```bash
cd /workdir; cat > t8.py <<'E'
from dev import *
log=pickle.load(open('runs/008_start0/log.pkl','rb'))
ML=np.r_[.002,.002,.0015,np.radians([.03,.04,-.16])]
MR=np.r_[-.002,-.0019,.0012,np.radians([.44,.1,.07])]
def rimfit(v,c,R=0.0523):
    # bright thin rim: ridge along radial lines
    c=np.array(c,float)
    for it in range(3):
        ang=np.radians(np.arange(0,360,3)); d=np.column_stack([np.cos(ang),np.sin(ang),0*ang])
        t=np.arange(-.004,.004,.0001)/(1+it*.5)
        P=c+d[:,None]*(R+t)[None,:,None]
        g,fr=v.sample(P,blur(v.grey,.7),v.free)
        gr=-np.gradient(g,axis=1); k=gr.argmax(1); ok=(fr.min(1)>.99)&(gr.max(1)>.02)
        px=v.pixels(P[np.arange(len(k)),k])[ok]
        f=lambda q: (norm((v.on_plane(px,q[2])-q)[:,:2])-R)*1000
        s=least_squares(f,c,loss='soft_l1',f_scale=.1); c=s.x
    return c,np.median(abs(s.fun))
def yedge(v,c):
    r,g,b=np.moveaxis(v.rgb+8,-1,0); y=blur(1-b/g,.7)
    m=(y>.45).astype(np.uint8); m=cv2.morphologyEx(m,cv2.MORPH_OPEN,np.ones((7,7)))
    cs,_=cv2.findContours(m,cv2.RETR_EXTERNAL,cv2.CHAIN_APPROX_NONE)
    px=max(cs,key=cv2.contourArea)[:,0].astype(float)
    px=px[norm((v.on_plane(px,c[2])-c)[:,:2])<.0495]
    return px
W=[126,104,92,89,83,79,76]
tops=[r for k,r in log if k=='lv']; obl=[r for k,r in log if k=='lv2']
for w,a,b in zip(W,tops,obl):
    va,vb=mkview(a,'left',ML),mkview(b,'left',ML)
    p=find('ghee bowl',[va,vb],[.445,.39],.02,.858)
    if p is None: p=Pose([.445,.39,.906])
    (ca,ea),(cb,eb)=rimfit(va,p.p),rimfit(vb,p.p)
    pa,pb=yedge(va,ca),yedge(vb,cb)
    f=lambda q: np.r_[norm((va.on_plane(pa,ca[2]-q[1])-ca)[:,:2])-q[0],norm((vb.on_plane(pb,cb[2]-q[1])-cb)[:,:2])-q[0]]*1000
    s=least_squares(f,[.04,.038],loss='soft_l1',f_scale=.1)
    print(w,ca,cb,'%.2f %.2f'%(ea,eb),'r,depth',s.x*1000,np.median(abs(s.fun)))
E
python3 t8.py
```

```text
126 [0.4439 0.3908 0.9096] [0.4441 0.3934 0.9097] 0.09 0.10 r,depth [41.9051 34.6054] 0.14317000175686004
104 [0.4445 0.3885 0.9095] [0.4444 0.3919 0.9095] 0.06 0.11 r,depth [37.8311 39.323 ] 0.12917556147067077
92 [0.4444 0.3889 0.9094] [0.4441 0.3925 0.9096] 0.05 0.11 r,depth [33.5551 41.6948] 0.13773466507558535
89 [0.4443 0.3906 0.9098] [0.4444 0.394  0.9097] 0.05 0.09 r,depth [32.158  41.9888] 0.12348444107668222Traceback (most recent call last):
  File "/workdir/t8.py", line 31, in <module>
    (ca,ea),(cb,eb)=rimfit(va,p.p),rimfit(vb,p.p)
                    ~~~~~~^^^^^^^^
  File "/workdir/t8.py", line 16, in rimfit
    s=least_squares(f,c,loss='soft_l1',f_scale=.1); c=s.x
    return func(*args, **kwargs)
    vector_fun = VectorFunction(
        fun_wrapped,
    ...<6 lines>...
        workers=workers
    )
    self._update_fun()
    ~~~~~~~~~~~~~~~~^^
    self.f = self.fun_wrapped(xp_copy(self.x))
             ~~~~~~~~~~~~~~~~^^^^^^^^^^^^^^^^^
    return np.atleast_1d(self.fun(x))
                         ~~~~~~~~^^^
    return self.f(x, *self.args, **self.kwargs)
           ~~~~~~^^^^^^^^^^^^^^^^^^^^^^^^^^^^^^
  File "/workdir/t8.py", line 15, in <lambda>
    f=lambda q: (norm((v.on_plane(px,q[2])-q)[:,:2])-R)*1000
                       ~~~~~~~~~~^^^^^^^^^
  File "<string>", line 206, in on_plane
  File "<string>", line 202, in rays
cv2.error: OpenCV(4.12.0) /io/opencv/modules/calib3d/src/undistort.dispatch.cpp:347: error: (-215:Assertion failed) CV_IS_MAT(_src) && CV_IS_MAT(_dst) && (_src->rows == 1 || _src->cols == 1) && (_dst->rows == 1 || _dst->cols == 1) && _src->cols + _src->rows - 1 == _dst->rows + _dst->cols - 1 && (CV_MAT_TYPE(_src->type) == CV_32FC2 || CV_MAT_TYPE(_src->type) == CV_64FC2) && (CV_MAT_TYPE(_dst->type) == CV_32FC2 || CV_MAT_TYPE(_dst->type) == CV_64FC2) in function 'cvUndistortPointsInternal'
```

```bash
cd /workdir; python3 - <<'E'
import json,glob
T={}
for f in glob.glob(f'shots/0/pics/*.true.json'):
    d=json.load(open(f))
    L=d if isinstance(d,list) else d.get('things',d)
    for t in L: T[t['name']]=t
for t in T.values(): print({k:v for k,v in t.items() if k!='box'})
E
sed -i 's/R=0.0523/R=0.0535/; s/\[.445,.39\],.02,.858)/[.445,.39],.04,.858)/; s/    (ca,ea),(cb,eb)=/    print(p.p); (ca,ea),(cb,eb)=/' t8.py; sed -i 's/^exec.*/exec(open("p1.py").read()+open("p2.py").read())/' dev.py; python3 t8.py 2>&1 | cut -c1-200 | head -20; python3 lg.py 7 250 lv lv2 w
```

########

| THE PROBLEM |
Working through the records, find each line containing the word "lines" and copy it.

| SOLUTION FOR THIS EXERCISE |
    # bright thin rim: ridge along radial lines
    ...<6 lines>...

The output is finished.